When Germany's former chancellor, Dr Helmut Kohl, appeared at the European Union summit in Vienna recently to become an honorary citizen of Europe, he seemed like a well-fed ghost from a forgotten age. After 16 years at the centre of European political life, Dr Kohl has all but disappeared from view - not least in Germany itself.
Mr Gerhard Schroder's sweeping election victory on September 27th changed Germany's political map, bringing a coalition of Social Democrats and Greens into power for the first time with a mandate for political and economic reform. The German public remains content with the choice it made in September but Bonn's chattering classes have done their best to write off the new government as a failure before it passes a single piece of legislation.
The chief bogeyman is Mr Schroder's Finance Minister, Mr Oskar Lafontaine, who upset the entire German business establishment, the Bundesbank, the European Central Bank and a number of European governments within a month of taking office. The British tabloid, the Sun even dubbed him "the most dangerous man in Europe" - a compliment he will surely cherish for a long time.
Mr Lafontaine and Mr Schroder have long been rivals within the Social Democratic Party (SPD), with the Finance Minister usually regarded as the voice of the left while the chancellor is often seen as being close to business leaders. Some of Mr. Schroder's many admirers in the German press were disappointed when the SPD's election manifesto contained more of Mr Lafontaine's ideas than those associated with their hero.
When these same ideas formed the basis of the coalition's programme for government, almost every German newspaper demanded that Mr Schroder should rein in his over-ambitious Finance Minister. The chancellor has ignored their advice and taken every available opportunity to express his support for Mr Lafontaine.
During the election campaign Mr. Schroder repeated like a mantra the words: "We won't do everything differently, but we'll do a lot of things better." Yet almost everything in Germany seems to have changed since September's election, a shift at least as dramatic as that experienced in Britain after Labour's victory in May last year.
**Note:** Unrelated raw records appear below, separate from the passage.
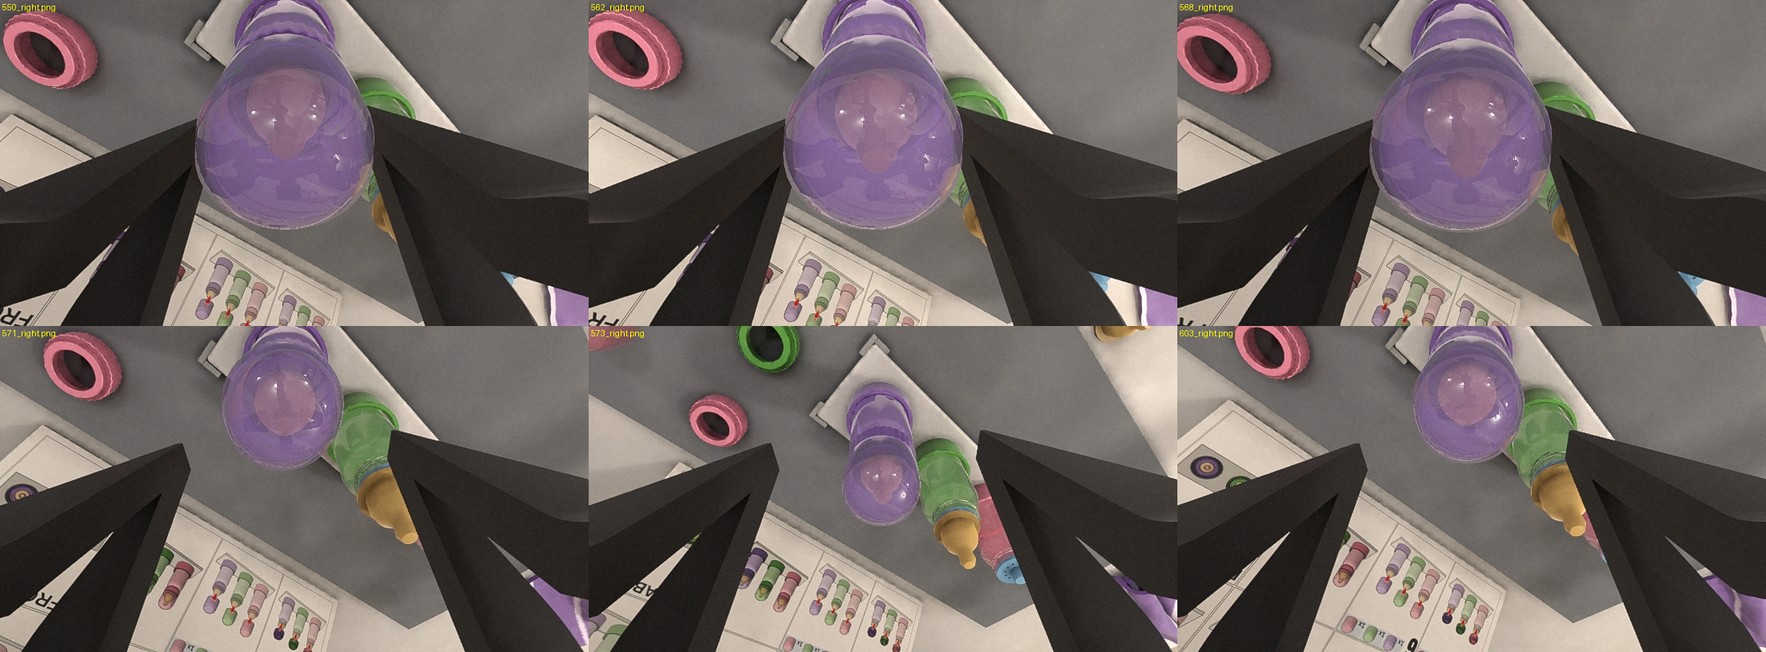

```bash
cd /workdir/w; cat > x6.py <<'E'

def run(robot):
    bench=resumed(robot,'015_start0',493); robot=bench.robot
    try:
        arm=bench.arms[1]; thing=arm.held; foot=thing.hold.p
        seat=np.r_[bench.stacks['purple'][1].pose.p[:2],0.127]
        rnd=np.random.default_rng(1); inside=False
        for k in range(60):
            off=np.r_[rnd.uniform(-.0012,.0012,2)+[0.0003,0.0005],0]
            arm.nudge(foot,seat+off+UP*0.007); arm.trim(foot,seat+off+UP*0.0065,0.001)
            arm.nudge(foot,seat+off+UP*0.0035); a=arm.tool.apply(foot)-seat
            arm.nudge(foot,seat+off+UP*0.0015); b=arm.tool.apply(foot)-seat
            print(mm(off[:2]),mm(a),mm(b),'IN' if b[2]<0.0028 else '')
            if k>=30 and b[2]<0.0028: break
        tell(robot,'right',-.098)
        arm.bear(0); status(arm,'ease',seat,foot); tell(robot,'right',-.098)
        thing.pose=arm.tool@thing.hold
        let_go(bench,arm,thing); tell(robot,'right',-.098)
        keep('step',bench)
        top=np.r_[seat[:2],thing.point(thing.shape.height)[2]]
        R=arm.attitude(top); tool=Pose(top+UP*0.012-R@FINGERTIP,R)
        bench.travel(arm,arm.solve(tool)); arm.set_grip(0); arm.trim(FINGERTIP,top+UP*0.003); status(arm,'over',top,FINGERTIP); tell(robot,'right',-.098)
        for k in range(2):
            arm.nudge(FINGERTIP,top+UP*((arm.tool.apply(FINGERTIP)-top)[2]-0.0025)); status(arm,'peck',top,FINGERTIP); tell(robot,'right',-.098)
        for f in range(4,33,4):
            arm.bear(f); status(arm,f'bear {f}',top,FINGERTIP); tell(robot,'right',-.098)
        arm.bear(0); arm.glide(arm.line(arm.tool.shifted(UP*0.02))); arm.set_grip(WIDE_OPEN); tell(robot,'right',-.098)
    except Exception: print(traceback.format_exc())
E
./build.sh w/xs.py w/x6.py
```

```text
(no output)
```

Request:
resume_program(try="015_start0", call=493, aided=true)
It is not only the faces and the ideology that have changed but the generation running Germany. The 50-somethings known in Germany as the 1968 generation have long been in control of much of Germany's cultural, academic and media establishment. But this is the first time that a generation with no personal experience of the second World War has taken control of the levers of government power.
Moreover, as people of the left, they were shaped by the liberal agenda of the 1960s that places individual freedom and social justice at the top of the political agenda.
The presence of the Greens in the corridors of power promises to add an imaginative streak to Germany's government over the coming years. Apart from their commitment to environmentally sustainable economic policies, the Greens are Germany's most eloquent advocates for the rights of women, immigrants and ethnic minorities.
Germany's seven million foreign residents are already guaranteed a better deal under the new government, with a revised citizenship law allowing many of them to become German citizens. The conservative opposition complains sourly that this is simply a stratagem to create millions of new voters for the Social Democrats and Greens. But it is also a belated acknowledgement of the reality of Germany's multi-cultural society.
The change in citizenship rights is partly an expression of confidence in Germany's post-war national identity, which is robust enough to absorb influences from other cultures. But there are disturbing signs that the same national confidence may have less benign manifestations, especially in relation to Germany's past.
Mr. Schroder, who was still a baby when the second World War ended, believes that Germany should be regarded as a "normal" nation and he has little time for expressions of national remorse. Thus, he told France and Britain that he was too busy to attend this year's Armistice Day commemoration ceremonies and he put plans for a national Holocaust memorial on hold.
A new plan for the memorial envisages an interactive museum, possibly including Steven Spielberg's video archive of Holocaust survivors. Any memorial should, according to the chancellor, be a place "people enjoy going to".
At the same time, a bitter debate is raging among German intellectuals about whether it is appropriate to commemorate the Holocaust at all. Martin Walser, a 71-year-old novelist who has agonised about the German soul for half a century, recently told a gathering of Germany's political and intellectual leaders that every time he saw a programme about the Holocaust on television he wanted to turn away.
The Holocaust was, he claimed, being "instrumentalised" to make Germans feel guilty even if they had nothing to do with Hitler's crimes. When he was finished speaking, the entire audience stood and applauded - with the single exception of Ignatz Bubis, the leader of Germany's Jewish community.
When Mr. Bubis, whose father, brother, sister and niece were murdered in Treblinka, accused Mr. Walser of "latent anti-Semitism", he was deluged with condemnation. Mr Walser, on the other hand, won the backing of many distinguished intellectuals and politicians of the left.
The controversy, which is likely to continue for months, has cast a grim shadow over the birth of Germany's ambitious, idealistic young government. It also serves as a reminder that no German government can entirely escape the ugly stain Hitler left upon the memory and the character of their nation.